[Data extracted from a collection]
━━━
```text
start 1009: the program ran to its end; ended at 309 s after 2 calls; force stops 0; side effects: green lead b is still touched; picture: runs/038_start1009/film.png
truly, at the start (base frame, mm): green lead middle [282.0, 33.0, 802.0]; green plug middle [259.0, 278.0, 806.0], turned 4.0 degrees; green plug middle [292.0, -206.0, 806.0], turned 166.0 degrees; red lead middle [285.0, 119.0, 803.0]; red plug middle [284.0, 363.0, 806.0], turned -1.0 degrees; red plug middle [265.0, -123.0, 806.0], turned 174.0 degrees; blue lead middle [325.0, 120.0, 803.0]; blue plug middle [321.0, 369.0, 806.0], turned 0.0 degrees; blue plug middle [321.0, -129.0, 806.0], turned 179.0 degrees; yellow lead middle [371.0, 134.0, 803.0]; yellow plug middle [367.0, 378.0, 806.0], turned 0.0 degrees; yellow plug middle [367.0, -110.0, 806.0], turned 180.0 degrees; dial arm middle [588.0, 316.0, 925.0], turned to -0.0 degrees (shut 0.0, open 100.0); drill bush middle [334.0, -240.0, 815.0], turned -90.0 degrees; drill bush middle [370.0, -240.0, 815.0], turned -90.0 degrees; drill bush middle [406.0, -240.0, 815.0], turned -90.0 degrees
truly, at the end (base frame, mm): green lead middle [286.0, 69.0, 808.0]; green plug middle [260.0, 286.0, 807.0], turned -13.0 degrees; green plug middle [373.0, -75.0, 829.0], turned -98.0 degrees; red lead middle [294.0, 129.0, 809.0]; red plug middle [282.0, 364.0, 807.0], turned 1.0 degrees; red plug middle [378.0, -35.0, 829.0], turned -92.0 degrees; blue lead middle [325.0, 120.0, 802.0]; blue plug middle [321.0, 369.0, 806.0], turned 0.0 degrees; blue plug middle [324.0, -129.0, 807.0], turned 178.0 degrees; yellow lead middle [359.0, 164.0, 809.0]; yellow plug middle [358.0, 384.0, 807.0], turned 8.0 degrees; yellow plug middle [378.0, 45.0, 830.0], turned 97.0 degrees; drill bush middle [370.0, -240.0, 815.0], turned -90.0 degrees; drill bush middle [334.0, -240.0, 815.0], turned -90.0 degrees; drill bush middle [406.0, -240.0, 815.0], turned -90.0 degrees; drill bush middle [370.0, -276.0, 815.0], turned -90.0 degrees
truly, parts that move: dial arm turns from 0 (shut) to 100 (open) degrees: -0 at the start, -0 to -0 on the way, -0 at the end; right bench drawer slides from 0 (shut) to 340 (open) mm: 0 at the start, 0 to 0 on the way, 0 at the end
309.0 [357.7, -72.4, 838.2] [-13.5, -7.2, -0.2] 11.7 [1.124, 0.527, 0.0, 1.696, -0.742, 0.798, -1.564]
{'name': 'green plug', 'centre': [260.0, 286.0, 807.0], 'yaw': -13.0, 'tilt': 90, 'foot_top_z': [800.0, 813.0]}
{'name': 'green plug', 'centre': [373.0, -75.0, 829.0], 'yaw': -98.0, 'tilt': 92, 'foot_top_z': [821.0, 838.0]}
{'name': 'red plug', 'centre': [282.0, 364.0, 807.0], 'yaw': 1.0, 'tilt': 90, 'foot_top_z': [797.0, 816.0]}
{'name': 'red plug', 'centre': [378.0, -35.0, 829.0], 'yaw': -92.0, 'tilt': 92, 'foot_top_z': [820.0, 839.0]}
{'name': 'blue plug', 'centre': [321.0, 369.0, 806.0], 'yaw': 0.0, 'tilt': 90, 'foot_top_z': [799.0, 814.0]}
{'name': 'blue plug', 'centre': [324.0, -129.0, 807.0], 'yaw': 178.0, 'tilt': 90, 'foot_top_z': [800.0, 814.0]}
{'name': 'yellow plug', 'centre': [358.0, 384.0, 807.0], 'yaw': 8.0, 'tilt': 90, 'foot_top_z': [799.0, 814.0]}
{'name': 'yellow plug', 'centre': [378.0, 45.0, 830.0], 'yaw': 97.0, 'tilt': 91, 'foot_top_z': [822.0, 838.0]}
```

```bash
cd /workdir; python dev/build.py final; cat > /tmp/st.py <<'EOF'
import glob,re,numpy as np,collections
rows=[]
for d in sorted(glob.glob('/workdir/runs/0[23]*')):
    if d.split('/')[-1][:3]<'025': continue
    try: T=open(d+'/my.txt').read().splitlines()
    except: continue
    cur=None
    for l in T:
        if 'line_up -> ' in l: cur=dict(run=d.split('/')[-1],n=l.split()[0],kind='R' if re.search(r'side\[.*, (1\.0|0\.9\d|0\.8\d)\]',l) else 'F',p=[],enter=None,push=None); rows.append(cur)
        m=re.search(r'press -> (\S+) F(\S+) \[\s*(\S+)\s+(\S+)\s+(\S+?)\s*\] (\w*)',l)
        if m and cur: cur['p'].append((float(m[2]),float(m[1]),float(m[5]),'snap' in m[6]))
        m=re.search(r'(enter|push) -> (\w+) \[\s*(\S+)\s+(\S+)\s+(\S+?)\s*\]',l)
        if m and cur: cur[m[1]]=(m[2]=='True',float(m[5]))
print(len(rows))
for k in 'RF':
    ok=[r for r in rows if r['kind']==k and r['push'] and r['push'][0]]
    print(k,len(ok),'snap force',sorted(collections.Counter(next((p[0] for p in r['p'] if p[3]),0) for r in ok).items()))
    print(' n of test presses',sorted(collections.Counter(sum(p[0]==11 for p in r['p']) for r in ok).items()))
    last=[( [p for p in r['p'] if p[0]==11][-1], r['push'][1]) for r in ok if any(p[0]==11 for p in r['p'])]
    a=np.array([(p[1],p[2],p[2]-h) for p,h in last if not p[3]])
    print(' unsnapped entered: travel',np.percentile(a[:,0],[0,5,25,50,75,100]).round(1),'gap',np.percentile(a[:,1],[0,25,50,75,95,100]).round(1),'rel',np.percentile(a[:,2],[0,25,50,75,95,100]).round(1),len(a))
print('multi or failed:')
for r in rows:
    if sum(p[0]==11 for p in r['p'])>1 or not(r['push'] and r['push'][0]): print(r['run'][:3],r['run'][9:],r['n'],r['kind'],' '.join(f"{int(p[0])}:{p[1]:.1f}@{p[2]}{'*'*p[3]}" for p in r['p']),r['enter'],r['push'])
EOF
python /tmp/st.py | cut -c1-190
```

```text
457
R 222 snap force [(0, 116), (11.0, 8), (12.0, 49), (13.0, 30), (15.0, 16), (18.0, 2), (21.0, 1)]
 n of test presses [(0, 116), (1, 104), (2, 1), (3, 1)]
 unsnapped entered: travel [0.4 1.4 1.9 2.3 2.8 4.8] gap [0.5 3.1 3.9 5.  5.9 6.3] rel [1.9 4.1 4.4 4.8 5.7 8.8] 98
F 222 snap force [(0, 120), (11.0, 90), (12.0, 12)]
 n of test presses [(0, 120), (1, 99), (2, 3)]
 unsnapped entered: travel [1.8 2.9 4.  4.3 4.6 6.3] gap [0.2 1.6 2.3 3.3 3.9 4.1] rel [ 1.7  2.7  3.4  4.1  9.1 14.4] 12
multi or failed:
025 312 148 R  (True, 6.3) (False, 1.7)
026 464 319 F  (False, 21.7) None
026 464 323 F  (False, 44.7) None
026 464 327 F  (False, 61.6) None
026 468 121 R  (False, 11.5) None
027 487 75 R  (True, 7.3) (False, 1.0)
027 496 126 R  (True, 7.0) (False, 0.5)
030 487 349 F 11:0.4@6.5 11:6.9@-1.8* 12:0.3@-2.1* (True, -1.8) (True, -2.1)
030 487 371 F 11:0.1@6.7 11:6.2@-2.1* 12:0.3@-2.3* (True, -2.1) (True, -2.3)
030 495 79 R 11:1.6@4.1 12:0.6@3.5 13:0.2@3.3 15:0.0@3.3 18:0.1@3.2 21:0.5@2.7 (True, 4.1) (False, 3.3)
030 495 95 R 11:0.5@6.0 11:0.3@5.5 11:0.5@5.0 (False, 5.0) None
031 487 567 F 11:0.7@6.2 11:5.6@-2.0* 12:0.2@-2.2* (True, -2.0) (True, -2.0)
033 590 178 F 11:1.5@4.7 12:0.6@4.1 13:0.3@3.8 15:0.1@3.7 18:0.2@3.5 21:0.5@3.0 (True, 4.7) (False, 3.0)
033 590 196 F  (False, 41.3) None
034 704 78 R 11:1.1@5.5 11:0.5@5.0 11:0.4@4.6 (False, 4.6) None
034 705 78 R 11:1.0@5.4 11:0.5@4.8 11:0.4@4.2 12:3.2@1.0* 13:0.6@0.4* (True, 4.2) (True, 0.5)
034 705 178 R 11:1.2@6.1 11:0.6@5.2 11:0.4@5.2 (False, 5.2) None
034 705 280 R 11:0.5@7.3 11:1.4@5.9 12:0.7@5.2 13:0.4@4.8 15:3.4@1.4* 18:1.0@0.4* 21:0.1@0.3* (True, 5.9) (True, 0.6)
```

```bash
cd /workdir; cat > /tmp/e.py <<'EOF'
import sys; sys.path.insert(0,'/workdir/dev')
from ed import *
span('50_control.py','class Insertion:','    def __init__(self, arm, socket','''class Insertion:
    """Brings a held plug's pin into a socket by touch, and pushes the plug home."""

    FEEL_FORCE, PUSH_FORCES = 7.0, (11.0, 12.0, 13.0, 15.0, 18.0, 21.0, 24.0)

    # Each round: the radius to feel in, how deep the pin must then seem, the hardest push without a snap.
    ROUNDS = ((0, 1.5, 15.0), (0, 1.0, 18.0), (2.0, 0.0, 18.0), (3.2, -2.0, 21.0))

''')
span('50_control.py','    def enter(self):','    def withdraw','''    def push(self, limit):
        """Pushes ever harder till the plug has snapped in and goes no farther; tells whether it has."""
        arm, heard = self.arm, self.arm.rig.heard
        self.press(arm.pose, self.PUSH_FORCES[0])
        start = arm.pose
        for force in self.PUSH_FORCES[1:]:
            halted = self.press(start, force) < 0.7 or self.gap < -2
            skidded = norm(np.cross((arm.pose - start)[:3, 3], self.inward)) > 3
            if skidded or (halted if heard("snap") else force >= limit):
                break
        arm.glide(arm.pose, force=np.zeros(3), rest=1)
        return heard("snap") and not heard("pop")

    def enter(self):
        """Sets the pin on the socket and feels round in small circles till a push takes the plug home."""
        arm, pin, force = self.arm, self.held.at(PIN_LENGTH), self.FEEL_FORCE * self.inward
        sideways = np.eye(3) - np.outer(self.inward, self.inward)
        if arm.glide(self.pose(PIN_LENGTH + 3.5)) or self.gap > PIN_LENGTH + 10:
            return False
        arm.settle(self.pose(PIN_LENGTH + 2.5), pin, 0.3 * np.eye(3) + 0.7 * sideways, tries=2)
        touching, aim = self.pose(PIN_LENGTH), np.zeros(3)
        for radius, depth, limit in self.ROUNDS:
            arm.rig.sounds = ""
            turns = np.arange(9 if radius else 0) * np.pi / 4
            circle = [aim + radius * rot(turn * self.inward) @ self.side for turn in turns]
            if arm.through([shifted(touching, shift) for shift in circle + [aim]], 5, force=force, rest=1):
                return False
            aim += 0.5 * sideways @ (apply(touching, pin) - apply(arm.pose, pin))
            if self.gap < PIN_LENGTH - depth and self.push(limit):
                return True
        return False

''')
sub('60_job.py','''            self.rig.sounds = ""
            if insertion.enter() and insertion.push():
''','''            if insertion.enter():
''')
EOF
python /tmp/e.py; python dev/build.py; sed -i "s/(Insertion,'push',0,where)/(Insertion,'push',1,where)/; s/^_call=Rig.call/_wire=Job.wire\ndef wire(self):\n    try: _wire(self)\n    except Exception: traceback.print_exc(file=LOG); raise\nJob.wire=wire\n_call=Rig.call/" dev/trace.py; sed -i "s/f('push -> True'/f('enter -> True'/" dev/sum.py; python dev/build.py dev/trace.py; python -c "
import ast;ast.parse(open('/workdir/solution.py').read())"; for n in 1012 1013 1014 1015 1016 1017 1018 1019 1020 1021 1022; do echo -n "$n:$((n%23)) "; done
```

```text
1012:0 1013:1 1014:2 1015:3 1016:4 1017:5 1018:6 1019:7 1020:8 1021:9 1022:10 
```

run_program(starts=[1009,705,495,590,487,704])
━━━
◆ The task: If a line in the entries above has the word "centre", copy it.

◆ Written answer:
{'name': 'green plug', 'centre': [260.0, 286.0, 807.0], 'yaw': -13.0, 'tilt': 90, 'foot_top_z': [800.0, 813.0]}
{'name': 'green plug', 'centre': [373.0, -75.0, 829.0], 'yaw': -98.0, 'tilt': 92, 'foot_top_z': [821.0, 838.0]}
{'name': 'red plug', 'centre': [282.0, 364.0, 807.0], 'yaw': 1.0, 'tilt': 90, 'foot_top_z': [797.0, 816.0]}
{'name': 'red plug', 'centre': [378.0, -35.0, 829.0], 'yaw': -92.0, 'tilt': 92, 'foot_top_z': [820.0, 839.0]}
{'name': 'blue plug', 'centre': [321.0, 369.0, 806.0], 'yaw': 0.0, 'tilt': 90, 'foot_top_z': [799.0, 814.0]}
{'name': 'blue plug', 'centre': [324.0, -129.0, 807.0], 'yaw': 178.0, 'tilt': 90, 'foot_top_z': [800.0, 814.0]}
{'name': 'yellow plug', 'centre': [358.0, 384.0, 807.0], 'yaw': 8.0, 'tilt': 90, 'foot_top_z': [799.0, 814.0]}
{'name': 'yellow plug', 'centre': [378.0, 45.0, 830.0], 'yaw': 97.0, 'tilt': 91, 'foot_top_z': [822.0, 838.0]}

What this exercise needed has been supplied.